El suceso del patio, primera parte


El suceso del patio.

Primera parte.

19 de Junio de 2012

Después de un turno de trabajo (ocho días), terminamos los trabajos de geofísica pendientes en el proyecto Choja Sur, con un día de antelación. Subimos temprano a la zona de investigación a revisar equipos y recoger para posteriormente dirigirnos al hotel, descargar y pasar la tarde en Iquique.  Allí comemos en el restaurante “El Español”. Yo me pido un pescado frito rebozado con patatas revueltas y picamos algo de gambas ecuatorianas (camarones los llaman aquí) y calamares en una salsa extraña. La comida es excelente y mientras comemos vemos el partido de la Eurocopa Francia versus Suecia, donde los suecos ganan dos a cero.

Tras el partido pasamos un momento por un centro comercial para hacer unas compras y de vuelta al hotel donde preparamos los equipos para su posterior traslado a Santiago.

Cuando llego al hotel observo que el hombre mayor de un grupo de americanos está junto a un componente del grupo bebiendo Jacks Daniels viendo la televisión en la zona de recreación del hotel. De momento nada raro.

Desde que llegamos a este turno, hemos coincidido en el hotel con un grupo de jóvenes, chicos y chicas, de entre veinticinco y treinta y algún años acompañados por un hombre mayor de más de setenta. En broma, mi compañero Mario y yo les llamábamos “La Secta”. El grupo de americanos nos ha fastidiado bastante pues nosotros nos levantábamos todos los días a las 5.30 de la mañana y algunas noches ellos estaban jugando a cartas y bebiendo hasta las dos o tres de la madrugada en un patio, donde se escucha todo.
Ah!! No he dicho todavía que estoy recluido ahora mismo en mi habitación, sin poder salir y escribiendo estas líneas esperando que de un momento a otro entre un Carabinero chileno en mi habitación. Pero ya lo contaré más adelante.

Justo antes de que los muchachos y Mario vinieran a mi habitación a recoger las cajas para guardar los equipos y trasladarlos, estaba en mi habitación haciendo la maleta. De repente, he escuchado un ruido muy fuerte, de un golpe, una caída, algo estruendoso. Justo después oigo que mi compañero Mario sale de su habitación y pregunta en inglés si está todo bien y si necesitan ayuda. Desde mi habitación escucho al grupo de americanos hablando entre ellos algo alterados y un chico contesta en español a Mario, con un fuerte acento yanqui, que todo va bien y alcanzo a escuchar la palabra “ahorita”.

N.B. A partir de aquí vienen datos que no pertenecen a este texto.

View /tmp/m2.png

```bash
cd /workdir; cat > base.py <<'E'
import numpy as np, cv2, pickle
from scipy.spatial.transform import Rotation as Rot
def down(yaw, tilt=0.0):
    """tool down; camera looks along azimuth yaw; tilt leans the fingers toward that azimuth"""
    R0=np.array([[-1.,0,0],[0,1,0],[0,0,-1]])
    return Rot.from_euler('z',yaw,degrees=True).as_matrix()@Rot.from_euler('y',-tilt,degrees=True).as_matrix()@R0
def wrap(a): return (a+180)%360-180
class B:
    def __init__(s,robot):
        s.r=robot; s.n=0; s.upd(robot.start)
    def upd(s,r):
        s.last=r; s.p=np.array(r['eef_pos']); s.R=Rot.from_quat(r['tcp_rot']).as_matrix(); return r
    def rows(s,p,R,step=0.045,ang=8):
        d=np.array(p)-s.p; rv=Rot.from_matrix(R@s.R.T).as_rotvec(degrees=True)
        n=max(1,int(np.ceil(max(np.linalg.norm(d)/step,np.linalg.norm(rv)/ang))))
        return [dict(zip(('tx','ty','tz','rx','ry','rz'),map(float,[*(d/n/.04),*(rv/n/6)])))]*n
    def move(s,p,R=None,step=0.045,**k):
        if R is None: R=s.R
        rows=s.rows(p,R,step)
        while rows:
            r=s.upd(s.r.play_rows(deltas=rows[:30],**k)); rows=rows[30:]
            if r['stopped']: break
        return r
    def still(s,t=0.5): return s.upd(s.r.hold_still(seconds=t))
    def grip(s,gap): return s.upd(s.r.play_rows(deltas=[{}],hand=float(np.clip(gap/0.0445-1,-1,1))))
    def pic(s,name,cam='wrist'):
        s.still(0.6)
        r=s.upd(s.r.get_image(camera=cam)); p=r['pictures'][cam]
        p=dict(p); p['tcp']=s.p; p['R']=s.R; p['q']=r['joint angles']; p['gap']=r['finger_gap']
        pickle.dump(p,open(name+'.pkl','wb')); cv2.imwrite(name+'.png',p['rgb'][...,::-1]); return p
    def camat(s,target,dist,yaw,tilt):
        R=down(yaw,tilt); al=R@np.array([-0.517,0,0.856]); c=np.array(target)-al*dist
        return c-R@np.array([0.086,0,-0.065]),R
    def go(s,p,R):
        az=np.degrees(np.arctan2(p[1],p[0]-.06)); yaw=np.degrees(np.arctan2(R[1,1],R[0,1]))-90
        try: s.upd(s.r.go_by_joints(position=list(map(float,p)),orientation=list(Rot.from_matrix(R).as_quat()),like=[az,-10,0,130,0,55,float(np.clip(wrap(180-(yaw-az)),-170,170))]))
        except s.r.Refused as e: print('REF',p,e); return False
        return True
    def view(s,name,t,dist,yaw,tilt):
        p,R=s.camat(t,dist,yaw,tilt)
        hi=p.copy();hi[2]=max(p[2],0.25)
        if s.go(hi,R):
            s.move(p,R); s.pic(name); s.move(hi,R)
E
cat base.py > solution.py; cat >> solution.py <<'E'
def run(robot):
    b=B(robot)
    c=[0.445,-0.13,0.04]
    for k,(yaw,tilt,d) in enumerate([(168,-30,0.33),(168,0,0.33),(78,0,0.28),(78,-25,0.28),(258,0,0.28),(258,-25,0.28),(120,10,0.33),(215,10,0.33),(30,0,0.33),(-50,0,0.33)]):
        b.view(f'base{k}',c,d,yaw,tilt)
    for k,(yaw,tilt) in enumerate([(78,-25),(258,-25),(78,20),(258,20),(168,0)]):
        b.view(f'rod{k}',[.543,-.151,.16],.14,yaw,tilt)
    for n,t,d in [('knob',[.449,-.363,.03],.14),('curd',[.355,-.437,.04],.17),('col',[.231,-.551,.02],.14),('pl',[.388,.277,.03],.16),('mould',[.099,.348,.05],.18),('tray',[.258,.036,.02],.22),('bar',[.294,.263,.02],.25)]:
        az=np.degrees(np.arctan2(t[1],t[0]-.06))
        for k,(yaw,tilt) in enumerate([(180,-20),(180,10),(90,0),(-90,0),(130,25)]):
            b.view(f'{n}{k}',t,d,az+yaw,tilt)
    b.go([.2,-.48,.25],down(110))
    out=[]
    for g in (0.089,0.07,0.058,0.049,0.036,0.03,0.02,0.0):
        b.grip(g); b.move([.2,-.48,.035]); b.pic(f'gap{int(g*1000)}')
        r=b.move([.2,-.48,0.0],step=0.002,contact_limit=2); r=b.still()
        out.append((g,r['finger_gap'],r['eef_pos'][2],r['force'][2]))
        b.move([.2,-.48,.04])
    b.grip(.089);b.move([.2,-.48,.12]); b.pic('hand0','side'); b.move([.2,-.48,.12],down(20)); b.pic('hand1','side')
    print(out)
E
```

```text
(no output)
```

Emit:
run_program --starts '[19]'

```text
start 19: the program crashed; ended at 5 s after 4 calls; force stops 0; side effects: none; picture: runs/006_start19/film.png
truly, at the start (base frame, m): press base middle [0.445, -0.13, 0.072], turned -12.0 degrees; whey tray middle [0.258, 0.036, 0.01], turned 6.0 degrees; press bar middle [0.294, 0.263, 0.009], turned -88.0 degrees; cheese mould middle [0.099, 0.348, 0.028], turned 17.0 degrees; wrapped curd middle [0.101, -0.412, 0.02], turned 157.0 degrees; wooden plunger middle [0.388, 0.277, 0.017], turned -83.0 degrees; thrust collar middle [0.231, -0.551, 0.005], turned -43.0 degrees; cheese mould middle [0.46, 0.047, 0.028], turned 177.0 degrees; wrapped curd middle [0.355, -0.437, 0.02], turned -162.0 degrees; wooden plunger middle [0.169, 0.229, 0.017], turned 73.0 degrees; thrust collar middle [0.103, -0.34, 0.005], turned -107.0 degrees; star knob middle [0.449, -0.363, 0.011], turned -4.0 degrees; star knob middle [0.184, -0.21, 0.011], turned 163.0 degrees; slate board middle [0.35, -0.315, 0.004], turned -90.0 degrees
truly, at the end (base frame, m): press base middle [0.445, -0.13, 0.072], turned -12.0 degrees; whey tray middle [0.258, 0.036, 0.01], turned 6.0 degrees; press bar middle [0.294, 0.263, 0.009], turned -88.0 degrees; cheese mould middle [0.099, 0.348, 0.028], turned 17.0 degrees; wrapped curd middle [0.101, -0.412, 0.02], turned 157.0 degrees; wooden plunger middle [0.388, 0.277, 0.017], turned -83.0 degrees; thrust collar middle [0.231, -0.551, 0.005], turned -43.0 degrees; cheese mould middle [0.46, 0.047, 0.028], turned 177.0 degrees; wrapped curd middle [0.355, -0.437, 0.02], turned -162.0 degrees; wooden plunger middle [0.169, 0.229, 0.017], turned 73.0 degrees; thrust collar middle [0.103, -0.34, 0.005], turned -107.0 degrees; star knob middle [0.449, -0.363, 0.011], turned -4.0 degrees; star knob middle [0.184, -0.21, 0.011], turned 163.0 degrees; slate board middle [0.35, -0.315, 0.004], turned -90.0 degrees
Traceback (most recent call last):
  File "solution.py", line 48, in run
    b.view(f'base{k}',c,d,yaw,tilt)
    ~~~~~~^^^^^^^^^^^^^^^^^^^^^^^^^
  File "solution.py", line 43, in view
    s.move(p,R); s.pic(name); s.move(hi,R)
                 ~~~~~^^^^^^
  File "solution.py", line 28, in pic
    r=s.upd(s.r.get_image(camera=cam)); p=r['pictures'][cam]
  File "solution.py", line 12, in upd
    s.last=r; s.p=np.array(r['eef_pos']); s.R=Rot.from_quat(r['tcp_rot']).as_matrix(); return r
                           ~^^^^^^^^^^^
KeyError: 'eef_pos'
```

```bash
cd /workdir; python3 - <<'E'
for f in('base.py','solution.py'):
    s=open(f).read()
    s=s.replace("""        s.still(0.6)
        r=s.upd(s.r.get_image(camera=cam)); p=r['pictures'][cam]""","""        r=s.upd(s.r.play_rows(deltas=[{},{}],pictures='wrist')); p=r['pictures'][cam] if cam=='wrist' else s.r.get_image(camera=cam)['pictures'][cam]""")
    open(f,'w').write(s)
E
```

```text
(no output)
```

Llegan los muchachos y cambiamos las cajas de transporte y equipos a otra habitación. Al bajar las escaleras veo unas chicas llorando, otros con mala cara y todos mirando a una misma dirección. La directora del hotel se encuentra allí también. Miro en esa dirección y me encuentro a dos tipos en cuclillas atendiendo al hombre mayor que está tumbado, con la cara muy roja, sin moverse. Una cara muy mala.

Oigo pasos, creo que vienen a por mí. Oigo que vienen a mi habitación…Llaman a la puerta.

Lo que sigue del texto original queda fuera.